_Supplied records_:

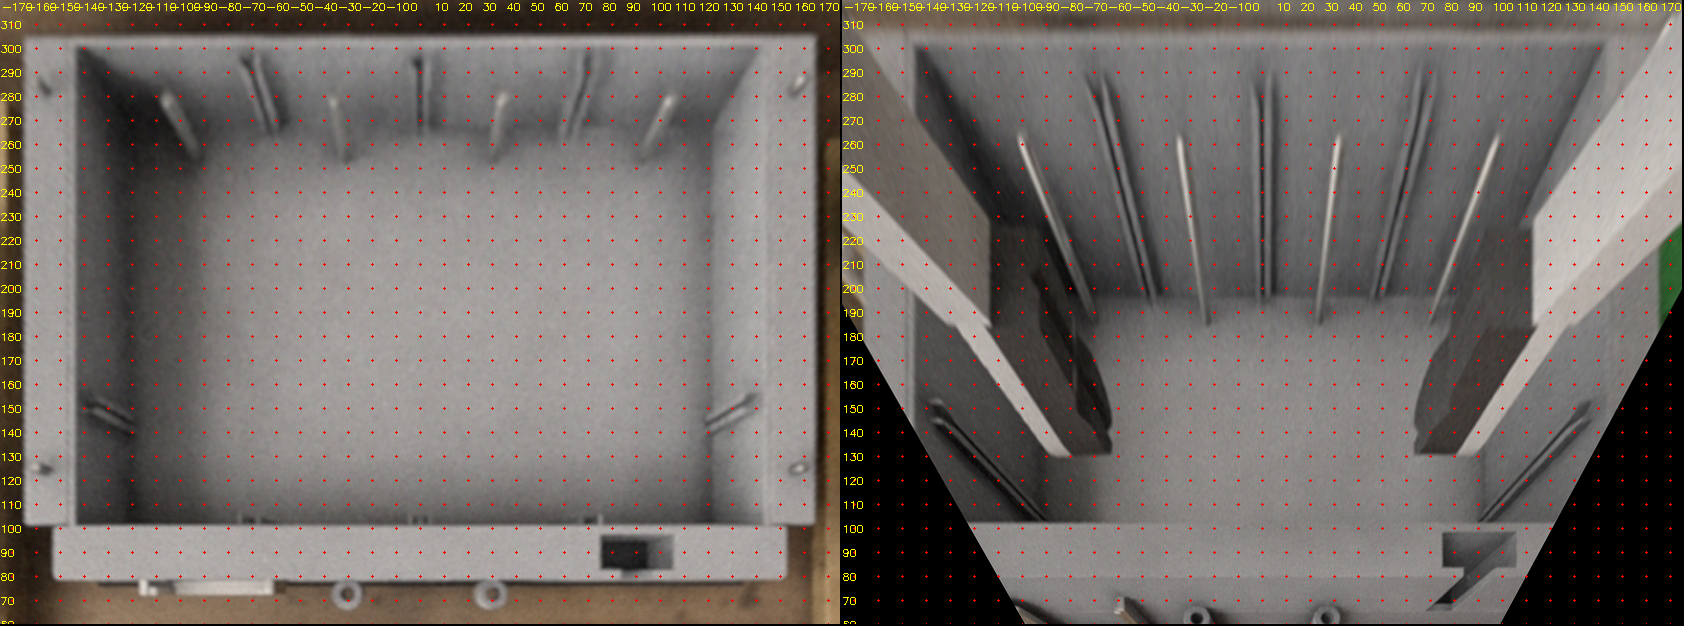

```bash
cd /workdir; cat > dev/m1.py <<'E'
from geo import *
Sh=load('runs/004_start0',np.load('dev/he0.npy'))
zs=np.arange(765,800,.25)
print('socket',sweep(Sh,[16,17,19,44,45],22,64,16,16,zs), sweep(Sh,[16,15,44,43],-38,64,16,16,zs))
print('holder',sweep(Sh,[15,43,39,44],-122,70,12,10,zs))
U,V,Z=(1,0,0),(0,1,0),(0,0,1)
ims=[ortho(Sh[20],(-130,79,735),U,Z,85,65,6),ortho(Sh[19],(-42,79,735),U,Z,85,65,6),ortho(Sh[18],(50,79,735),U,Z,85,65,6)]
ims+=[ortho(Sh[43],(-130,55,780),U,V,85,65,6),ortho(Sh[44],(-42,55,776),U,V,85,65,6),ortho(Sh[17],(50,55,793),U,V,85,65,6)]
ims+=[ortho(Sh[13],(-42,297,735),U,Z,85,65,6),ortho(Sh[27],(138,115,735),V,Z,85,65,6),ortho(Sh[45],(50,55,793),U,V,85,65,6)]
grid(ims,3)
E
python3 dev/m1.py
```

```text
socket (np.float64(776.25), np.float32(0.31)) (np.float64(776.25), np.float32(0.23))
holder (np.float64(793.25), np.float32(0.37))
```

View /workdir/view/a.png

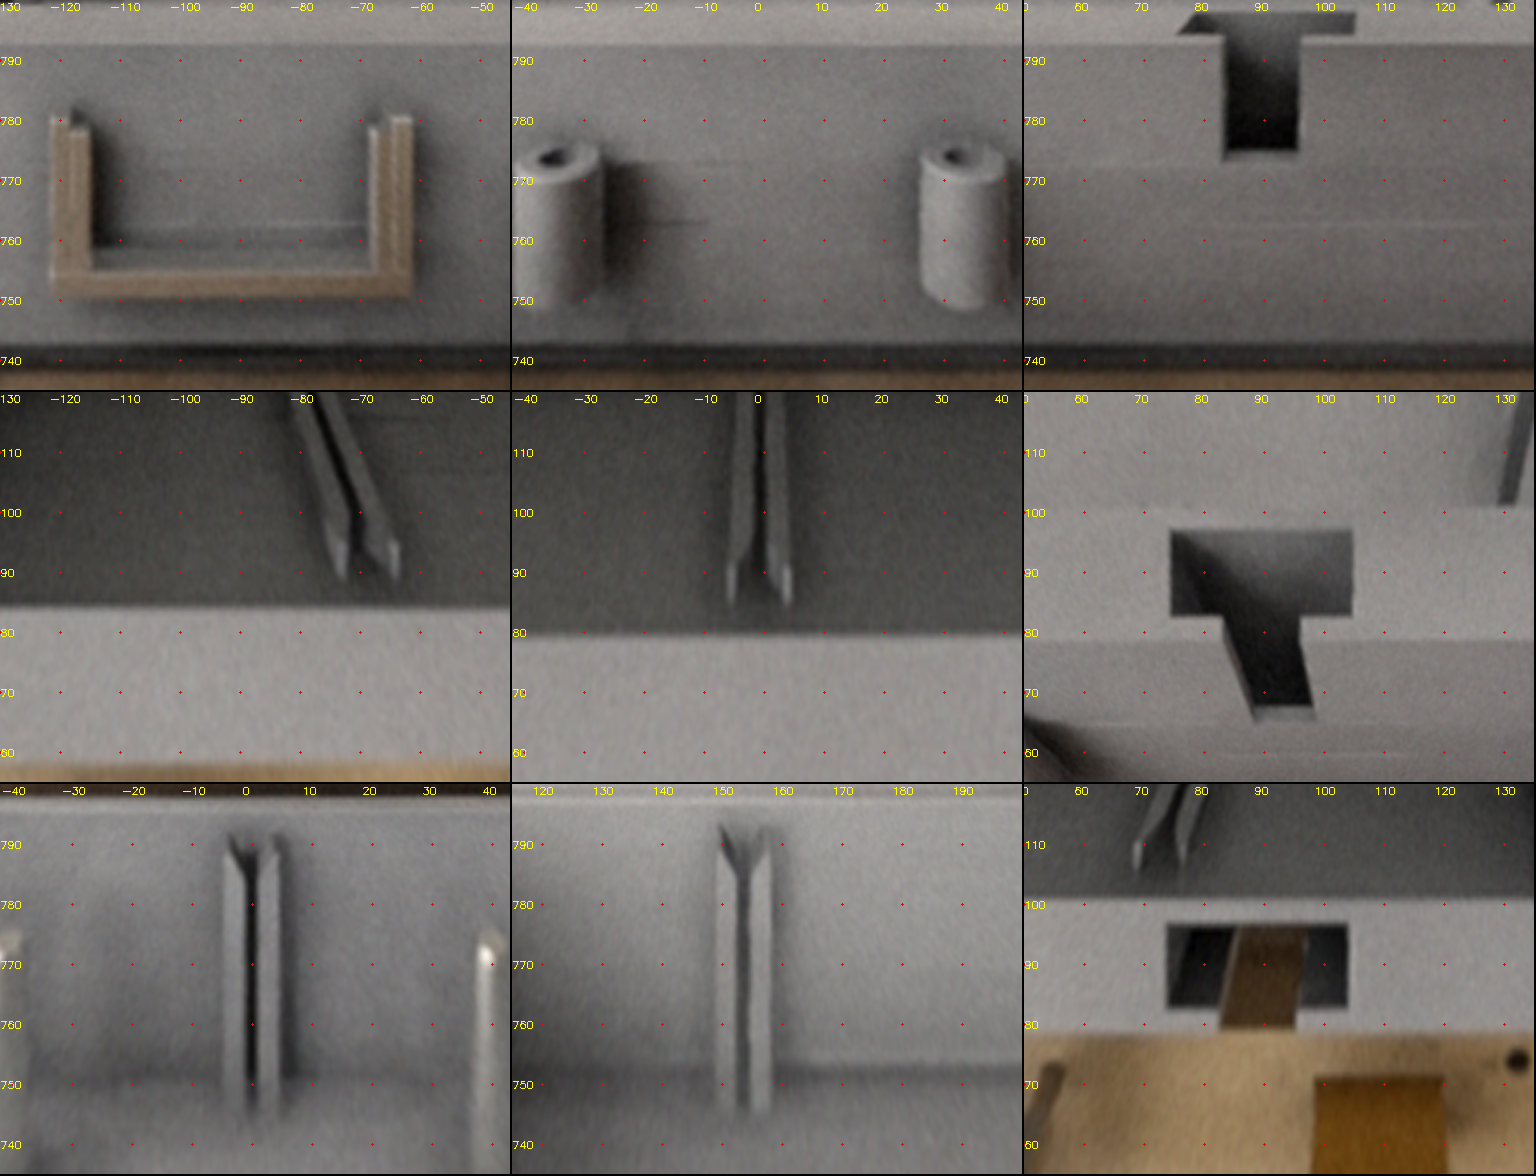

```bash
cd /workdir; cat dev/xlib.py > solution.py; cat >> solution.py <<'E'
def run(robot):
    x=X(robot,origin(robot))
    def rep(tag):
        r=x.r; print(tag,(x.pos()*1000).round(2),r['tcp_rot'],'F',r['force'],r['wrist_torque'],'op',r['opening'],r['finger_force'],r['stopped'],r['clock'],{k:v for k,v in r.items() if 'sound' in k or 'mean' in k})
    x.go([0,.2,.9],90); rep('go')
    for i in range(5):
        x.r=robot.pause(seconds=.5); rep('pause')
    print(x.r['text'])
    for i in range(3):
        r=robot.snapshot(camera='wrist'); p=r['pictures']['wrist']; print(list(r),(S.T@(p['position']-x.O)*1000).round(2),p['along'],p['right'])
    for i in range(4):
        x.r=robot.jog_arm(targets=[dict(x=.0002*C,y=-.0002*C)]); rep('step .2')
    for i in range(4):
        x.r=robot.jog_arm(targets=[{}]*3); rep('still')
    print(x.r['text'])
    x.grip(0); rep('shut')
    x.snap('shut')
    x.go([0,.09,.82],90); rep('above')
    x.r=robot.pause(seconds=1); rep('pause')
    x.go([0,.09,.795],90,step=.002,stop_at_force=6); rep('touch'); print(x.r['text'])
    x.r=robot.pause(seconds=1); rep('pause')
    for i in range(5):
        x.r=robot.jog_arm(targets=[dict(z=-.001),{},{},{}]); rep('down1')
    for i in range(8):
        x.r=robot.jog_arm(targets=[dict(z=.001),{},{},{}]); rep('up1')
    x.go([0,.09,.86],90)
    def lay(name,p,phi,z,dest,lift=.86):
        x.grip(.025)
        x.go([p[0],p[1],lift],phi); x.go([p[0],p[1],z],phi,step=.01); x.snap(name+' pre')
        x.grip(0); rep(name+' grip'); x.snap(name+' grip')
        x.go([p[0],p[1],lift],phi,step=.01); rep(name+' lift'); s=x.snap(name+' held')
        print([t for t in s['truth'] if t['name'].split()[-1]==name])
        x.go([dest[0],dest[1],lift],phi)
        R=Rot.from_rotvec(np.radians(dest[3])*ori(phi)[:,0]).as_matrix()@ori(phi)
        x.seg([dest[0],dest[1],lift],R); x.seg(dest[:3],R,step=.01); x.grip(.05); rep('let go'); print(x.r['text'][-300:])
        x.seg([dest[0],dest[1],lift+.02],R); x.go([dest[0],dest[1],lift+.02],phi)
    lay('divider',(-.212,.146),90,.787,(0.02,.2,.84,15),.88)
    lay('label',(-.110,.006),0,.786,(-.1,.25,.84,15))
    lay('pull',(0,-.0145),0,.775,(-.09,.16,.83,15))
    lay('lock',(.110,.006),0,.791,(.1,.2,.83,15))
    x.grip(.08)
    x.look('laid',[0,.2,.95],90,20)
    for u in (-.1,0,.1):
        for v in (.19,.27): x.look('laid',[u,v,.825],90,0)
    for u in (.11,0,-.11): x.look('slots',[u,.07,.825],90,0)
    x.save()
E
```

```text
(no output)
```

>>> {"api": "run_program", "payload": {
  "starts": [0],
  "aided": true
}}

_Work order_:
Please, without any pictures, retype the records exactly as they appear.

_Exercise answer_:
```bash
cd /workdir; cat > dev/m1.py <<'E'
from geo import *
Sh=load('runs/004_start0',np.load('dev/he0.npy'))
zs=np.arange(765,800,.25)
print('socket',sweep(Sh,[16,17,19,44,45],22,64,16,16,zs), sweep(Sh,[16,15,44,43],-38,64,16,16,zs))
print('holder',sweep(Sh,[15,43,39,44],-122,70,12,10,zs))
U,V,Z=(1,0,0),(0,1,0),(0,0,1)
ims=[ortho(Sh[20],(-130,79,735),U,Z,85,65,6),ortho(Sh[19],(-42,79,735),U,Z,85,65,6),ortho(Sh[18],(50,79,735),U,Z,85,65,6)]
ims+=[ortho(Sh[43],(-130,55,780),U,V,85,65,6),ortho(Sh[44],(-42,55,776),U,V,85,65,6),ortho(Sh[17],(50,55,793),U,V,85,65,6)]
ims+=[ortho(Sh[13],(-42,297,735),U,Z,85,65,6),ortho(Sh[27],(138,115,735),V,Z,85,65,6),ortho(Sh[45],(50,55,793),U,V,85,65,6)]
grid(ims,3)
E
python3 dev/m1.py
```

```text
socket (np.float64(776.25), np.float32(0.31)) (np.float64(776.25), np.float32(0.23))
holder (np.float64(793.25), np.float32(0.37))
```

View /workdir/view/a.png


```bash
cd /workdir; cat dev/xlib.py > solution.py; cat >> solution.py <<'E'
def run(robot):
    x=X(robot,origin(robot))
    def rep(tag):
        r=x.r; print(tag,(x.pos()*1000).round(2),r['tcp_rot'],'F',r['force'],r['wrist_torque'],'op',r['opening'],r['finger_force'],r['stopped'],r['clock'],{k:v for k,v in r.items() if 'sound' in k or 'mean' in k})
    x.go([0,.2,.9],90); rep('go')
    for i in range(5):
        x.r=robot.pause(seconds=.5); rep('pause')
    print(x.r['text'])
    for i in range(3):
        r=robot.snapshot(camera='wrist'); p=r['pictures']['wrist']; print(list(r),(S.T@(p['position']-x.O)*1000).round(2),p['along'],p['right'])
    for i in range(4):
        x.r=robot.jog_arm(targets=[dict(x=.0002*C,y=-.0002*C)]); rep('step .2')
    for i in range(4):
        x.r=robot.jog_arm(targets=[{}]*3); rep('still')
    print(x.r['text'])
    x.grip(0); rep('shut')
    x.snap('shut')
    x.go([0,.09,.82],90); rep('above')
    x.r=robot.pause(seconds=1); rep('pause')
    x.go([0,.09,.795],90,step=.002,stop_at_force=6); rep('touch'); print(x.r['text'])
    x.r=robot.pause(seconds=1); rep('pause')
    for i in range(5):
        x.r=robot.jog_arm(targets=[dict(z=-.001),{},{},{}]); rep('down1')
    for i in range(8):
        x.r=robot.jog_arm(targets=[dict(z=.001),{},{},{}]); rep('up1')
    x.go([0,.09,.86],90)
    def lay(name,p,phi,z,dest,lift=.86):
        x.grip(.025)
        x.go([p[0],p[1],lift],phi); x.go([p[0],p[1],z],phi,step=.01); x.snap(name+' pre')
        x.grip(0); rep(name+' grip'); x.snap(name+' grip')
        x.go([p[0],p[1],lift],phi,step=.01); rep(name+' lift'); s=x.snap(name+' held')
        print([t for t in s['truth'] if t['name'].split()[-1]==name])
        x.go([dest[0],dest[1],lift],phi)
        R=Rot.from_rotvec(np.radians(dest[3])*ori(phi)[:,0]).as_matrix()@ori(phi)
        x.seg([dest[0],dest[1],lift],R); x.seg(dest[:3],R,step=.01); x.grip(.05); rep('let go'); print(x.r['text'][-300:])
        x.seg([dest[0],dest[1],lift+.02],R); x.go([dest[0],dest[1],lift+.02],phi)
    lay('divider',(-.212,.146),90,.787,(0.02,.2,.84,15),.88)
    lay('label',(-.110,.006),0,.786,(-.1,.25,.84,15))
    lay('pull',(0,-.0145),0,.775,(-.09,.16,.83,15))
    lay('lock',(.110,.006),0,.791,(.1,.2,.83,15))
    x.grip(.08)
    x.look('laid',[0,.2,.95],90,20)
    for u in (-.1,0,.1):
        for v in (.19,.27): x.look('laid',[u,v,.825],90,0)
    for u in (.11,0,-.11): x.look('slots',[u,.07,.825],90,0)
    x.save()
E
```

```text
(no output)
```

>>> {"api": "run_program", "payload": {
  "starts": [0],
  "aided": true
}}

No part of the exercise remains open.